Traducción por Allan Aviles


“Mientras él decía estas cosas, una mujer de entre la multitud levantó la voz y le dijo: Bienaventurado el vientre que te trajo, y los senos que mamaste. Y él dijo: Antes bienaventurados los que oyen la palabra de Dios, y la guardan.” Lucas 11: 27, 28.

¿Era ella una mujer de un amoroso corazón que fue conmovida por el discurso del amado Salvador? Muchos, sin duda, escucharon las mismas palabras de gracia, algunos con ira, y otros con austera complacencia; pero pudiera ser que el alma de esta mujer comenzara a inflamarse de un santo asombro por las cosas prodigiosas que brotaban de Su boca, y que su alma sintiera mucho afecto por el hombre de quien emanaba tanta gracia, al punto que exclamó: “¡Bienaventurado el vientre que te trajo!” ¿Fue así? Tal vez se tratara un amor ignorante aunque apasionado, que se abría paso por en medio de todo comedimiento.

Algunas veces presenciamos el mismo tipo de reacciones entre nuestros amigos metodistas primitivos. Son arrebatados de tal manera por el poder de la verdad que acaba de serles declarada, que no pueden evitar dar voces, diciendo: “¡Gloria!”, o “¡Aleluya!” Por todo Gales prevalece esa costumbre -que estoy lejos de condenardurante todo el sermón, frecuentemente para gran consuelo del conferenciante, pues le da vida y le anima a proseguir, y le impulsa a remontarse a mayores alturas de las que se hubiera atrevido de no ser por eso. Tal vez pudiéramos considerar bajo esta luz esa interrupción por parte de la afectuosa mujer.

Sin embargo, tal vez hubiera sido una atrevida y perpleja ignorancia antes que un intenso afecto. El suyo pudiera haber sido algún tipo de vago asombro provocado por lo que había escuchado, que, involuntariamente, delató con su boca. Esto lo he notado, algunas veces, cuando predico la Palabra a nuestros amigos metodistas primitivos: que no siempre han insertado el “¡Gloria!” en el lugar oportuno, o, que la observación con la que nos han regalado ha sido tan inapropiada como bien podría serlo. Aunque me ha alegrado, unas veces, oír alguna reacción emocional cuando parecía proceder de una verdadera sensibilidad, y era compatible con el sentido común, no me he sentido muy gratificado cuando la ignorancia fue la instigadora. Tal vez sucedió así con aquella mujer. Esa, al menos, es la opinión de muchos sabios expositores. Tampoco nos da la impresión de que Jesús la ensalzara. Era un alma pobre e ignorante, que quizá no había escuchado antes ninguna predicación y menos habría escuchado una predicación como la de Jesucristo y, por tanto, dio voces en una suerte de estupefacto asombro: “Bienaventurado el vientre que te trajo, y los senos que mamaste”.
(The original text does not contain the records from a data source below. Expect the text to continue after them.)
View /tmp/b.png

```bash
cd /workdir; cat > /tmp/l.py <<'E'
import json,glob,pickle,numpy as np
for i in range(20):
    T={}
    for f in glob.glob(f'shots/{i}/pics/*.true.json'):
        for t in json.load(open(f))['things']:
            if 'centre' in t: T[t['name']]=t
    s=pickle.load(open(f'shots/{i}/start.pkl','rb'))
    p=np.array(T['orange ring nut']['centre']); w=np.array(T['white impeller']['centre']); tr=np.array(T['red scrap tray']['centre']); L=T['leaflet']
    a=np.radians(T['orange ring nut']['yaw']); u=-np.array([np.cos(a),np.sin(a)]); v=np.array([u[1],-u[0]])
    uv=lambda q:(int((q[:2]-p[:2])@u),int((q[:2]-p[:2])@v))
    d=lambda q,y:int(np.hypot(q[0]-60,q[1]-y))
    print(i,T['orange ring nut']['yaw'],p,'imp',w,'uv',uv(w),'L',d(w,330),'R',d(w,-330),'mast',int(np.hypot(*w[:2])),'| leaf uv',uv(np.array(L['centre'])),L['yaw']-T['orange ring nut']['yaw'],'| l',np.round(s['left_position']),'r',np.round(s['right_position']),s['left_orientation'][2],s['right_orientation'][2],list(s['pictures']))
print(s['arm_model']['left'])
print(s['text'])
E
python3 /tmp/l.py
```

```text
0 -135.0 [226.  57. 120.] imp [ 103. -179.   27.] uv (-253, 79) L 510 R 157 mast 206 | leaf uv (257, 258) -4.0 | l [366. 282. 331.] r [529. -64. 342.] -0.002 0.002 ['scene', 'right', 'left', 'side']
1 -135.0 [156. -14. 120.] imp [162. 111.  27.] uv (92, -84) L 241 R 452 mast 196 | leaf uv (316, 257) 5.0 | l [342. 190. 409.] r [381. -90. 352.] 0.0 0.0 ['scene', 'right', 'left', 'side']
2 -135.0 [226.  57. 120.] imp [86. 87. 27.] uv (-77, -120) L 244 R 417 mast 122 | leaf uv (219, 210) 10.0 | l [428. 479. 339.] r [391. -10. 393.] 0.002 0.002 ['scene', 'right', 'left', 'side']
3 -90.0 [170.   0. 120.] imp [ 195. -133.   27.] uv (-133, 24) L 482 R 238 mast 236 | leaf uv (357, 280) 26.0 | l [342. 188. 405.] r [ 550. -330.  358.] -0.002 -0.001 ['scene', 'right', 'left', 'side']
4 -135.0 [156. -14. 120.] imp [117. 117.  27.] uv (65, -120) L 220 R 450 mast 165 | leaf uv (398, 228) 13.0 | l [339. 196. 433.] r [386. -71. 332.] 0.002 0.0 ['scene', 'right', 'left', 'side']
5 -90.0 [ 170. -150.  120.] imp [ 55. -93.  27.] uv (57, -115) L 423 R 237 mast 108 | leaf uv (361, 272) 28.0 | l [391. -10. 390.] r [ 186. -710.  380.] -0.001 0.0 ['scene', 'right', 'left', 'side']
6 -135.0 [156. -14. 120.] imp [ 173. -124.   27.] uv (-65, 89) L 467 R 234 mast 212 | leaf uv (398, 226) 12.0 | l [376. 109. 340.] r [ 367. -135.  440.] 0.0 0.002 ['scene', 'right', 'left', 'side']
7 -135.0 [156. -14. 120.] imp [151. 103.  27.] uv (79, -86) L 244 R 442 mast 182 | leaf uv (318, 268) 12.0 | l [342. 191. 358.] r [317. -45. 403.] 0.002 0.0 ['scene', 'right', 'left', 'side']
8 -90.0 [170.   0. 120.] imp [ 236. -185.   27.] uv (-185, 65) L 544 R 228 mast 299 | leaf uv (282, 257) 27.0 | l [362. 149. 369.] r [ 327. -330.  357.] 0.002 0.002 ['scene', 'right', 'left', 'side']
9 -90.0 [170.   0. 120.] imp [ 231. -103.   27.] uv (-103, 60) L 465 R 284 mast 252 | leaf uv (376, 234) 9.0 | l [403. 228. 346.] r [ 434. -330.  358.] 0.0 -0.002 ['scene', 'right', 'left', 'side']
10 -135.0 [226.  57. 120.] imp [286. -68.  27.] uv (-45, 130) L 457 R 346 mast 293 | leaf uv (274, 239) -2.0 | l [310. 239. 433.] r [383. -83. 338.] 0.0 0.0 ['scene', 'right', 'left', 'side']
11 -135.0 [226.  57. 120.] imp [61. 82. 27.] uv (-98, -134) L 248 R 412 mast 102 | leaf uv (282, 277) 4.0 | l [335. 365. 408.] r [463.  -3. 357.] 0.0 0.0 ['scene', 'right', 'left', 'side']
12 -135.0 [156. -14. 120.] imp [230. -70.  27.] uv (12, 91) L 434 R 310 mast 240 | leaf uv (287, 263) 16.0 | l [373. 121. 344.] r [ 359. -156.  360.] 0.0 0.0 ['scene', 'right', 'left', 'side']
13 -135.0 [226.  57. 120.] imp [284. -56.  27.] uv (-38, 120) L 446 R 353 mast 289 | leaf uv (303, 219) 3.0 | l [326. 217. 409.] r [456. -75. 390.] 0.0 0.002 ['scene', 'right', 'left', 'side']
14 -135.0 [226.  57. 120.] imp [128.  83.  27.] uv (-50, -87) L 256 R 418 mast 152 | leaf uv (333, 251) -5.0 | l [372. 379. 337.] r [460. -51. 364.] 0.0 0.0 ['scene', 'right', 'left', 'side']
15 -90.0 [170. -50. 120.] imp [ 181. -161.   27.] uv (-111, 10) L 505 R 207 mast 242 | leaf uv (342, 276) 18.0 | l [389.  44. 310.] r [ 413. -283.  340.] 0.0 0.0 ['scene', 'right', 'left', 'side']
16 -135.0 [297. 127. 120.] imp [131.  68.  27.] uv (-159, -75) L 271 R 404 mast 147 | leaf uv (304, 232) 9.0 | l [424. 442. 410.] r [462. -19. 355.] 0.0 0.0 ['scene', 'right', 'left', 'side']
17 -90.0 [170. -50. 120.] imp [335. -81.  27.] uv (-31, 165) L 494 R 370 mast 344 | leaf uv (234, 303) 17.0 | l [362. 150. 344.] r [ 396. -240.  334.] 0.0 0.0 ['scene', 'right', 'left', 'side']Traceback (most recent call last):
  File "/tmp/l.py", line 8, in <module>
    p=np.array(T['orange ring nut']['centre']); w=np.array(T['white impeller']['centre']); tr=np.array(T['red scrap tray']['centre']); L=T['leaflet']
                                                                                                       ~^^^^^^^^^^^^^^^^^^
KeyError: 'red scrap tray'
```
De cualquier manera, sea lo que fuere, esta mujer no es sino un ejemplo de muchísimas personas de su propia época y de millones de personas más de épocas sucesivas. Pueden percibir que ella cambió su admiración de la persona de Cristo y la transfirió a la persona de Su madre. Hubo en otras ocasiones algún tipo de manifestaciones en ese sentido en la vida de Cristo, las cuales censuró, tal como lo hizo en este caso. Ustedes observarán que aunque no dice nada irrespetuoso de Su madre, apunta el extinguidor sobre cualquier cosa semejante a bendecirla como si fuese altamente favorecida sobre todos los demás que creen en Él.

En la ocasión de las bodas en Caná de Galilea, Jesús respondió a Su madre –no diré que ásperamente, pues no era posible que hiciera eso- pero más o menos severamente, cuando le dijo: “¿Qué tienes conmigo, mujer? Aún no ha venido mi hora”. Desalentó resueltamente lo que debe de haber percibido como la tendencia natural de la mente de la gente a reverenciar indebidamente a Su madre; y parece muy sorprendente, para cualquier persona pensante, que después de palabras como las de mi texto, la Mariolatría hubiere prevalecido en la Iglesia de Roma hasta el límite tan aterrador que ha alcanzado y que sigue alcanzando. Vamos, por cada oración ofrecida a Jesucristo, yo creo que hay cincuenta ofrecidas a la Virgen María, en el momento presente. Sea lo que fuere, en el rosario de los prosélitos de Roma hay diez ‘Avemarías’ por cada ‘Padrenuestro’.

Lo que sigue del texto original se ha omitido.